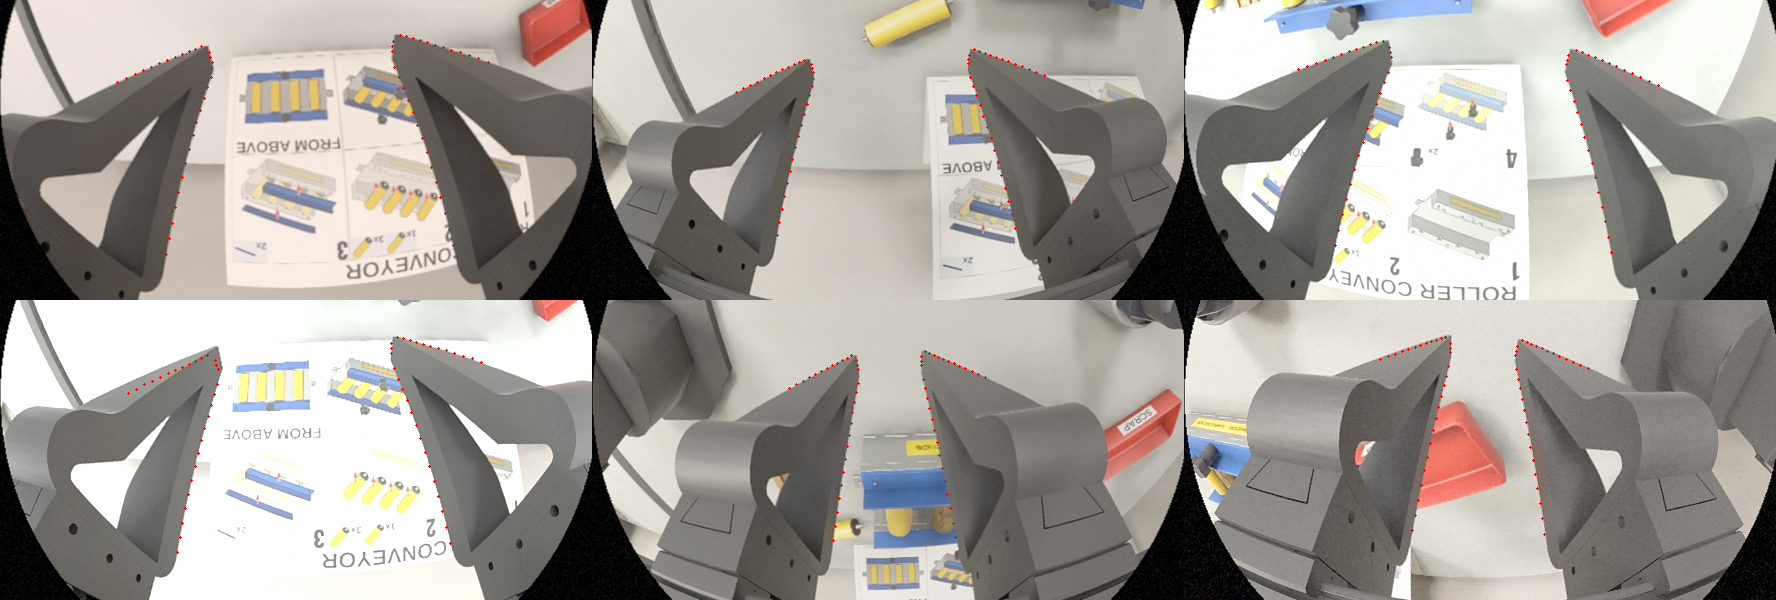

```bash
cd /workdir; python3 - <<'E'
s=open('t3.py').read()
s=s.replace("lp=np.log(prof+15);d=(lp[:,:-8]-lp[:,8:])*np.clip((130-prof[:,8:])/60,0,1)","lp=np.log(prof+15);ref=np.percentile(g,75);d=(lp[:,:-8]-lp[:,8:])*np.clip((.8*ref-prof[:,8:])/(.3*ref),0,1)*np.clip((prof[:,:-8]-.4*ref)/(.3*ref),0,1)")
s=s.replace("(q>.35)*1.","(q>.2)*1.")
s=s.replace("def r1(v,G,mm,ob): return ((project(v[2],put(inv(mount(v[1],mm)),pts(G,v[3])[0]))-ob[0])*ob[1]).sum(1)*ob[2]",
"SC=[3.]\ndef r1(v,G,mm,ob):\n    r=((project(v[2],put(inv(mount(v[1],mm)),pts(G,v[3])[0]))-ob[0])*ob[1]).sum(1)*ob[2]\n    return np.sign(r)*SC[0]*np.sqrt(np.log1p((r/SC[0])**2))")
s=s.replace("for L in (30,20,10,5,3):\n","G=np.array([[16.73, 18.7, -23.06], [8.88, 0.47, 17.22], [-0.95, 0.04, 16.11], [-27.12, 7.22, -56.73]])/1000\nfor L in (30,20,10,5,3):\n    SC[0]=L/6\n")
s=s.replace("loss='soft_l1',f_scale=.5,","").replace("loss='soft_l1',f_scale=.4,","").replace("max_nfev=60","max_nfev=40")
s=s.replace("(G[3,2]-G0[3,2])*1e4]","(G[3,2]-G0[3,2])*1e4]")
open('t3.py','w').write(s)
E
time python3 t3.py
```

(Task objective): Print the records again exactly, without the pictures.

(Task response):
```bash
cd /workdir; python3 - <<'E'
s=open('t3.py').read()
s=s.replace("lp=np.log(prof+15);d=(lp[:,:-8]-lp[:,8:])*np.clip((130-prof[:,8:])/60,0,1)","lp=np.log(prof+15);ref=np.percentile(g,75);d=(lp[:,:-8]-lp[:,8:])*np.clip((.8*ref-prof[:,8:])/(.3*ref),0,1)*np.clip((prof[:,:-8]-.4*ref)/(.3*ref),0,1)")
s=s.replace("(q>.35)*1.","(q>.2)*1.")
s=s.replace("def r1(v,G,mm,ob): return ((project(v[2],put(inv(mount(v[1],mm)),pts(G,v[3])[0]))-ob[0])*ob[1]).sum(1)*ob[2]",
"SC=[3.]\ndef r1(v,G,mm,ob):\n    r=((project(v[2],put(inv(mount(v[1],mm)),pts(G,v[3])[0]))-ob[0])*ob[1]).sum(1)*ob[2]\n    return np.sign(r)*SC[0]*np.sqrt(np.log1p((r/SC[0])**2))")
s=s.replace("for L in (30,20,10,5,3):\n","G=np.array([[16.73, 18.7, -23.06], [8.88, 0.47, 17.22], [-0.95, 0.04, 16.11], [-27.12, 7.22, -56.73]])/1000\nfor L in (30,20,10,5,3):\n    SC[0]=L/6\n")
s=s.replace("loss='soft_l1',f_scale=.5,","").replace("loss='soft_l1',f_scale=.4,","").replace("max_nfev=60","max_nfev=40")
s=s.replace("(G[3,2]-G0[3,2])*1e4]","(G[3,2]-G0[3,2])*1e4]")
open('t3.py','w').write(s)
E
time python3 t3.py
```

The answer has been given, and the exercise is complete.